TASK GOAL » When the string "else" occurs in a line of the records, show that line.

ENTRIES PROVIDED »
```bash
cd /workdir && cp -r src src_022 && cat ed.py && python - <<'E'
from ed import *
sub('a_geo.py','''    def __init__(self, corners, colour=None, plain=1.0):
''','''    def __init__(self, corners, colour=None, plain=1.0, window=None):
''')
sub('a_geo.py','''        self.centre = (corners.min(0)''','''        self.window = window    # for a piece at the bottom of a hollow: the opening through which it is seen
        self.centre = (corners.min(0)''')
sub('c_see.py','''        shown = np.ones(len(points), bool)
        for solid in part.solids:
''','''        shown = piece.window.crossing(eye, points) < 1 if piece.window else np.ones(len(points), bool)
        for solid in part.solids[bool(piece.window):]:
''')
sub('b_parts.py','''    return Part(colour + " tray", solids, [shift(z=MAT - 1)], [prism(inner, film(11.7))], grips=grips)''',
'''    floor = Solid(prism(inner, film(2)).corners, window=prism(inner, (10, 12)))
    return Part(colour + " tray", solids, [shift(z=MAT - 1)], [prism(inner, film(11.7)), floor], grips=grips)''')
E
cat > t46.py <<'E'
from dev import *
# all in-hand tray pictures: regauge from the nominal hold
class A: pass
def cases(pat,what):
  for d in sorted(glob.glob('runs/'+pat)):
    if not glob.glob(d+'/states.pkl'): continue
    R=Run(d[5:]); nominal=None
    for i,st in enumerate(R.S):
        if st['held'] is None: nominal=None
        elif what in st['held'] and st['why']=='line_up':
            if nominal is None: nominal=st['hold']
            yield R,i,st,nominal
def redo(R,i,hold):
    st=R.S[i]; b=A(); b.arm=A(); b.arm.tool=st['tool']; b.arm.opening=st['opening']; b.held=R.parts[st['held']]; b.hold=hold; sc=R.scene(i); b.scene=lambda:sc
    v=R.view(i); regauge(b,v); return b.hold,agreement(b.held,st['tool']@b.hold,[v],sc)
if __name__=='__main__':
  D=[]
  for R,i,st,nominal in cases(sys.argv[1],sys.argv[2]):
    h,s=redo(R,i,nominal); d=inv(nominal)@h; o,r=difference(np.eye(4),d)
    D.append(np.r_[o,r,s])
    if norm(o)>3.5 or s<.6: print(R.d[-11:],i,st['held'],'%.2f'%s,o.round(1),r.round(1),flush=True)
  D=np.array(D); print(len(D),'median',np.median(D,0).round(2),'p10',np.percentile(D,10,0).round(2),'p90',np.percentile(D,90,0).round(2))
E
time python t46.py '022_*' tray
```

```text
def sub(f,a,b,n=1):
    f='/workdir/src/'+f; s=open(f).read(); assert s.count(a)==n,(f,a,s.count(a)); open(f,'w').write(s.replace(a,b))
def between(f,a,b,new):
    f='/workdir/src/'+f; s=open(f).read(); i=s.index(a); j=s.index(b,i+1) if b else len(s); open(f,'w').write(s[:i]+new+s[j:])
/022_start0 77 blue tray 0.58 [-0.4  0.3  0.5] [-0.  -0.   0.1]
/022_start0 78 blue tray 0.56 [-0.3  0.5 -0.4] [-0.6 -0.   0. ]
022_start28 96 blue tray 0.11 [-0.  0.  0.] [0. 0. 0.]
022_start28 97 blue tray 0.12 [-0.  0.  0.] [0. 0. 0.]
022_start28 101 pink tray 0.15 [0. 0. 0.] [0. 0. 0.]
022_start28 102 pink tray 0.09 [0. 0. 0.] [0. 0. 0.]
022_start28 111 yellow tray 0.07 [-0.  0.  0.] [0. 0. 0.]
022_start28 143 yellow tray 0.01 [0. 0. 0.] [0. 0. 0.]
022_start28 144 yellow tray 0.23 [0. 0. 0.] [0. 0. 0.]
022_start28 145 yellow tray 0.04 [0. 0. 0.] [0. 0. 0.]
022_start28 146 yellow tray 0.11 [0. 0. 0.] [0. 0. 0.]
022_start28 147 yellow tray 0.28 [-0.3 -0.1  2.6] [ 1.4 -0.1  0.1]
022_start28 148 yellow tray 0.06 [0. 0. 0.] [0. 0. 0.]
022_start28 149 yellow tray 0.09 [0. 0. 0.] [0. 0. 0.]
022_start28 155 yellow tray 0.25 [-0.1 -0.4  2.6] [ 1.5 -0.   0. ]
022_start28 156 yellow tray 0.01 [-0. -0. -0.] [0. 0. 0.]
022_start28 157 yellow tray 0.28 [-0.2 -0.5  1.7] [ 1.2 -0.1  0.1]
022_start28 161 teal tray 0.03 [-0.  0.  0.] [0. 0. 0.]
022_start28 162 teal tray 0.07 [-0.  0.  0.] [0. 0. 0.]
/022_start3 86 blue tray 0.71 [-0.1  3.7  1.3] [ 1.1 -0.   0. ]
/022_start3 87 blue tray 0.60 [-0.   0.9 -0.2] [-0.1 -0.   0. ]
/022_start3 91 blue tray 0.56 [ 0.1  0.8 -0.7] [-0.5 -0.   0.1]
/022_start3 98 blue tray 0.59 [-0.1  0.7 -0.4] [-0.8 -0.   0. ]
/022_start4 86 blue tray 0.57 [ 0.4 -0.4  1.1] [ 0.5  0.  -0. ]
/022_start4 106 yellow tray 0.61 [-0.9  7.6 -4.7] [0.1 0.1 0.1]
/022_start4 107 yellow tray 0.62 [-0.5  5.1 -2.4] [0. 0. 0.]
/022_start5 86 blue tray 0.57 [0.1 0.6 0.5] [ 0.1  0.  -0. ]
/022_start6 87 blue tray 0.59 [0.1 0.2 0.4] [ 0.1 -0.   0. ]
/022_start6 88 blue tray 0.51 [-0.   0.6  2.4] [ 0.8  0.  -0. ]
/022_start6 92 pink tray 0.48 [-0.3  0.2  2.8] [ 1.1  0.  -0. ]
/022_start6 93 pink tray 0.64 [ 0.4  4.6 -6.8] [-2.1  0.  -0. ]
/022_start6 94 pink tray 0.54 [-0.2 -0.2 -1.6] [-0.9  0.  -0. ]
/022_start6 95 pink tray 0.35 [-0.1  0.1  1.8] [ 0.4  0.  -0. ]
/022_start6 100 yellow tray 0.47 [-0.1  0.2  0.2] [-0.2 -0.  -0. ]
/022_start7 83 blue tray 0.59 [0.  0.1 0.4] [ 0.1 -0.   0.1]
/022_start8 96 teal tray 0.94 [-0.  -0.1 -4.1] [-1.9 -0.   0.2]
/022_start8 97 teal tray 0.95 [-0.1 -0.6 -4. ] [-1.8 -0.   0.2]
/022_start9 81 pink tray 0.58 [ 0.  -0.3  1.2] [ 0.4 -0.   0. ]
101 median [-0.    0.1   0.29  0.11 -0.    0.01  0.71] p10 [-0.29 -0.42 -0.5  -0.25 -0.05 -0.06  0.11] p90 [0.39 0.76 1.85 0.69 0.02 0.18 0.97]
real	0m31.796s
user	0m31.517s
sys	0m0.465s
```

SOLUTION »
''','''        shown = piece.window.crossing(eye, points) < 1 if piece.window else np.ones(len(points), bool)
    f='/workdir/src/'+f; s=open(f).read(); i=s.index(a); j=s.index(b,i+1) if b else len(s); open(f,'w').write(s[:i]+new+s[j:])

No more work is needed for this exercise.